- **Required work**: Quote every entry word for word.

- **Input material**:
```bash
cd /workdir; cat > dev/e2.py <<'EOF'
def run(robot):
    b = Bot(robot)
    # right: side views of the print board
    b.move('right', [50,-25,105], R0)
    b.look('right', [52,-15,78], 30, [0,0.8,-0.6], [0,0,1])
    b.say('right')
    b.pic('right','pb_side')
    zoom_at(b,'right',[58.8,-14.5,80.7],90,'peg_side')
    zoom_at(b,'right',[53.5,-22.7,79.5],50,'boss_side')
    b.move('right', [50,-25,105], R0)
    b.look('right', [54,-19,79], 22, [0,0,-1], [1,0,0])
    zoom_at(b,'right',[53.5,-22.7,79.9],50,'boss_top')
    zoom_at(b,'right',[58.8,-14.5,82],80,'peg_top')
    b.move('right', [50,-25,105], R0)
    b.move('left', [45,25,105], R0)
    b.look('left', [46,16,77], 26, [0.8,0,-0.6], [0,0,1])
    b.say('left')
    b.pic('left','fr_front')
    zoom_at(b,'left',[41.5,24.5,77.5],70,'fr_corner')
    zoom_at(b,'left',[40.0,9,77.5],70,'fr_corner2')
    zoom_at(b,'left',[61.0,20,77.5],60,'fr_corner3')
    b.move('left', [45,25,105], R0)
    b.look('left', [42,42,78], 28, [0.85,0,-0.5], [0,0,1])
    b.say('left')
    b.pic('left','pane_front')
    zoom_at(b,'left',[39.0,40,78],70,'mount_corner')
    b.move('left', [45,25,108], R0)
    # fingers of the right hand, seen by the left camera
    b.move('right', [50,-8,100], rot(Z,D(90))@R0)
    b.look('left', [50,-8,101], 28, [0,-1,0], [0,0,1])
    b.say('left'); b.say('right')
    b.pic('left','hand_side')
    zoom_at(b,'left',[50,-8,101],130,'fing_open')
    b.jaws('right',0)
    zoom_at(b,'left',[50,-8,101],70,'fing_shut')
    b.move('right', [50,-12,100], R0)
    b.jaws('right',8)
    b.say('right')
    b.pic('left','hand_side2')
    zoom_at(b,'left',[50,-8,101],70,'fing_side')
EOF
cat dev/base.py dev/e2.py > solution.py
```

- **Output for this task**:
```bash
cd /workdir; cat > dev/e2.py <<'EOF'
def run(robot):
    b = Bot(robot)
    # right: side views of the print board
    b.move('right', [50,-25,105], R0)
    b.look('right', [52,-15,78], 30, [0,0.8,-0.6], [0,0,1])
    b.say('right')
    b.pic('right','pb_side')
    zoom_at(b,'right',[58.8,-14.5,80.7],90,'peg_side')
    zoom_at(b,'right',[53.5,-22.7,79.5],50,'boss_side')
    b.move('right', [50,-25,105], R0)
    b.look('right', [54,-19,79], 22, [0,0,-1], [1,0,0])
    zoom_at(b,'right',[53.5,-22.7,79.9],50,'boss_top')
    zoom_at(b,'right',[58.8,-14.5,82],80,'peg_top')
    b.move('right', [50,-25,105], R0)
    b.move('left', [45,25,105], R0)
    b.look('left', [46,16,77], 26, [0.8,0,-0.6], [0,0,1])
    b.say('left')
    b.pic('left','fr_front')
    zoom_at(b,'left',[41.5,24.5,77.5],70,'fr_corner')
    zoom_at(b,'left',[40.0,9,77.5],70,'fr_corner2')
    zoom_at(b,'left',[61.0,20,77.5],60,'fr_corner3')
    b.move('left', [45,25,105], R0)
    b.look('left', [42,42,78], 28, [0.85,0,-0.5], [0,0,1])
    b.say('left')
    b.pic('left','pane_front')
    zoom_at(b,'left',[39.0,40,78],70,'mount_corner')
    b.move('left', [45,25,108], R0)
    # fingers of the right hand, seen by the left camera
    b.move('right', [50,-8,100], rot(Z,D(90))@R0)
    b.look('left', [50,-8,101], 28, [0,-1,0], [0,0,1])
    b.say('left'); b.say('right')
    b.pic('left','hand_side')
    zoom_at(b,'left',[50,-8,101],130,'fing_open')
    b.jaws('right',0)
    zoom_at(b,'left',[50,-8,101],70,'fing_shut')
    b.move('right', [50,-12,100], R0)
    b.jaws('right',8)
    b.say('right')
    b.pic('left','hand_side2')
    zoom_at(b,'left',[50,-8,101],70,'fing_side')
EOF
cat dev/base.py dev/e2.py > solution.py
```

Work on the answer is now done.